Empecé a fumar cuando tenía 16 años y cursaba en 4to. año de industrial, en la Enet. Nro. 1 Nicolás Avellaneda de Santa Fe. Compraba en el kiosko los cigarrillos sueltos y los fumaba antes de entrar a clase. Recuerdo que fumaba unas pitadas mientras esperaba la línea 6 de colectivos, en la esquina de casa, muy temprano en la mañana, después lo apagaba y me lo guardaba en ¡el bolsillo del guardapolvo azul petróleo! y cuando me bajaba, encendía nuevamente lo que quedaba y seguía fumando, mientras caminaba hasta llegar al colegio.

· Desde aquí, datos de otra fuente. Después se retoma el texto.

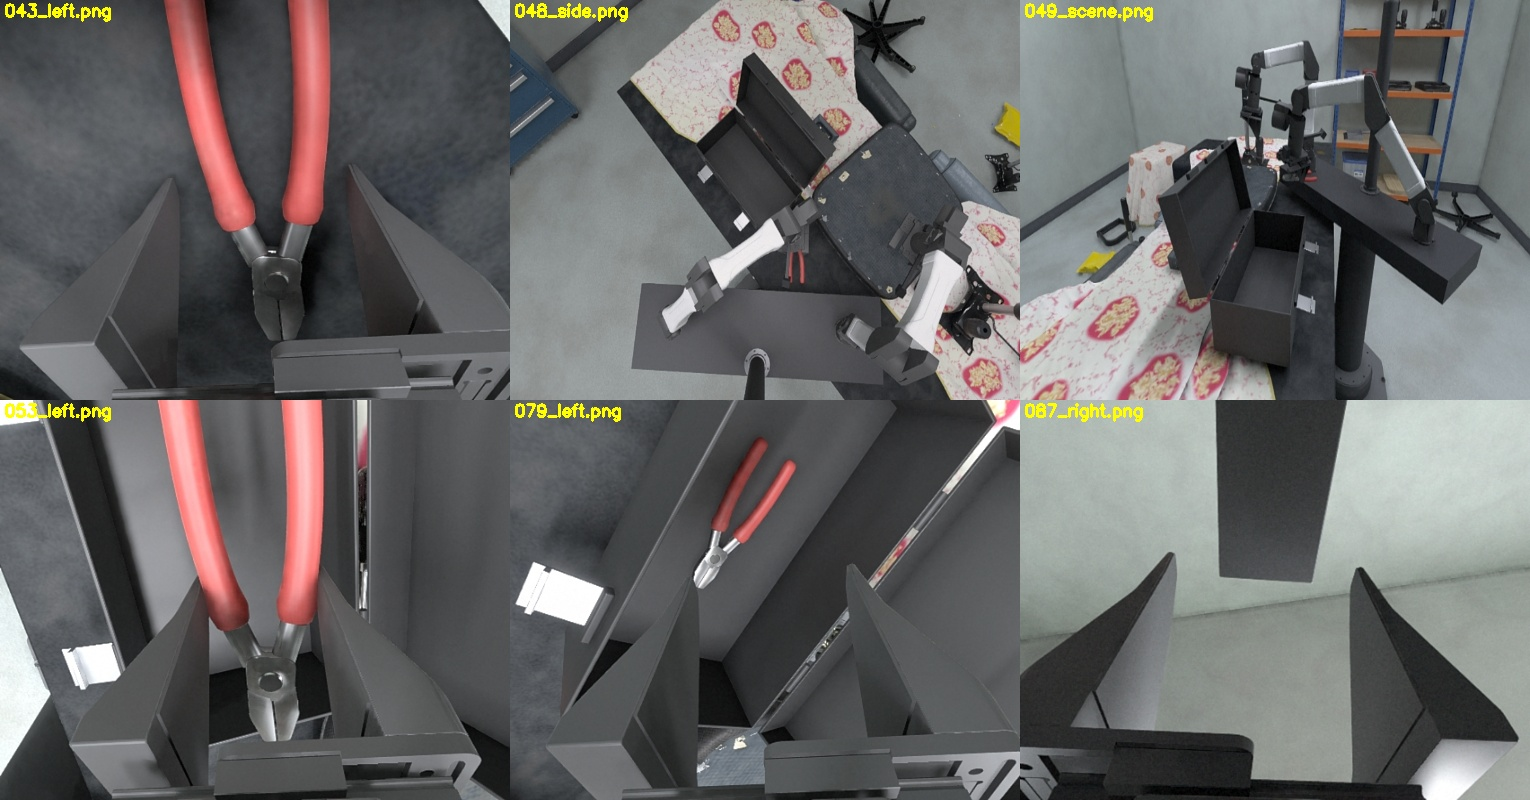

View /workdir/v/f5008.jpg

Y desde ahí continué sin parar; en la calle, en el recreo, en los baños del colegio, cuando salía, que iba a tomar algo o a bailar, a escondidas, en el patio de mi casa; compraba chicles y caramelos para ocultar el aliento a cigarrillo, hasta que se blanqueó luego de un tiempo. Recuerdo que diariamente fumaba delante de mi madre, (a pesar de su negativa a que lo hiciera) pero no de mi padre, un par de años después fumé delante de los dos.
Comencé con Marlboro y a los dos a tres años cambié a Chesterfield y seguí fumando, nunca más de un atado por día, no tengo registros de haber fumado un atado diario.
En el edificio donde trabajaba en Buenos Aires, estaba prohibido fumar en los 14 pisos, menos en los baños, así que nos íbamos a fumar al baño en grupos de a tres o cuatro, me acuerdo y me da un poco de asco, salíamos del baño con un olor a humo, hasta la corbata quedaba impregnada.
Durante los años de oficina, traté de fumar menos, cambié algunos hábitos y algunos menos fume; me transformé en un fumador social, (como se decía en ese momento) por ejemplo, no lo hacía cuando me bajaba del subte y solo encendía un pucho a media mañana, y otro al mediodía y así logre bajar la cantidad a 10 o 12 fasos por día, a veces algunos más otras menos, pero ese era el promedio, pero nunca el atado entero.
Y así hasta los 34 años.
Ese verano, hace 8 años atrás, me acuerdo que estábamos de vacaciones en las espectaculares playas de La Paloma, Uruguay y yo estaba tirado sobre la arena con un cigarrillo entre los dedos, lo miré y me pregunté; ¿qué estoy haciendo con esto? Y ahí nomás, me prometí a mi mismo que terminaría los atados de Chesterfield que tenía encima y que no fumaría más. Me quedaban dos atados y el último lo fumé el domingo, cuando llegamos a Buenos Aires. Esa noche después de comer, fumé el último Chesterfield y no prendí un solo cigarrillo más.
Estuve fumando durante 18 años…
Las dos primeras semanas fueron bravas, comía toneladas de caramelos y chicles durante el día, tomaba litros de agua, terminaba de comer, me levantaba y me iba, no hacía sobremesa y evitaba los lugares con gente fumando. Y pasó, en un momento llegué a soñar que fumaba y aún hoy, algunas veces todavía sueño que me fumo un cigarrillito y siento el aroma y todo.
Es curioso, tengo épocas en que me gustaría nuevamente prender un cigarrillo, sobre todo cuando estoy escribiendo y tomando mates o un café. Me siento tentado de ir y comprar un atado y prenderme uno. Pero no, queda en eso, sólo ganas.
Hoy no me banco los lugares cerrados con mucha gente fumando o con mucho humo en el ambiente y tampoco aguanto el olor a cigarrillo en la ropa. Hay veces que salís de un restaurant y te olés la ropa y decís “uff!, qué olor a faso!”. No me molesta que fumen al lado mío, pero que tiren el humo para otro lado.
¿Que si volvería a fumar? No sé, creo que no. Si no volví a fumar hasta ahora, no creo que lo haga.
¿Por qué lo dejé? Porque era consciente que en algún momento tenía que dejarlo y que mejor que ahí, en esa playa, lejos de las preocupaciones y el estrés cotidiano para tomar la decisión y con fuerza de voluntad decir ¡no fumo más!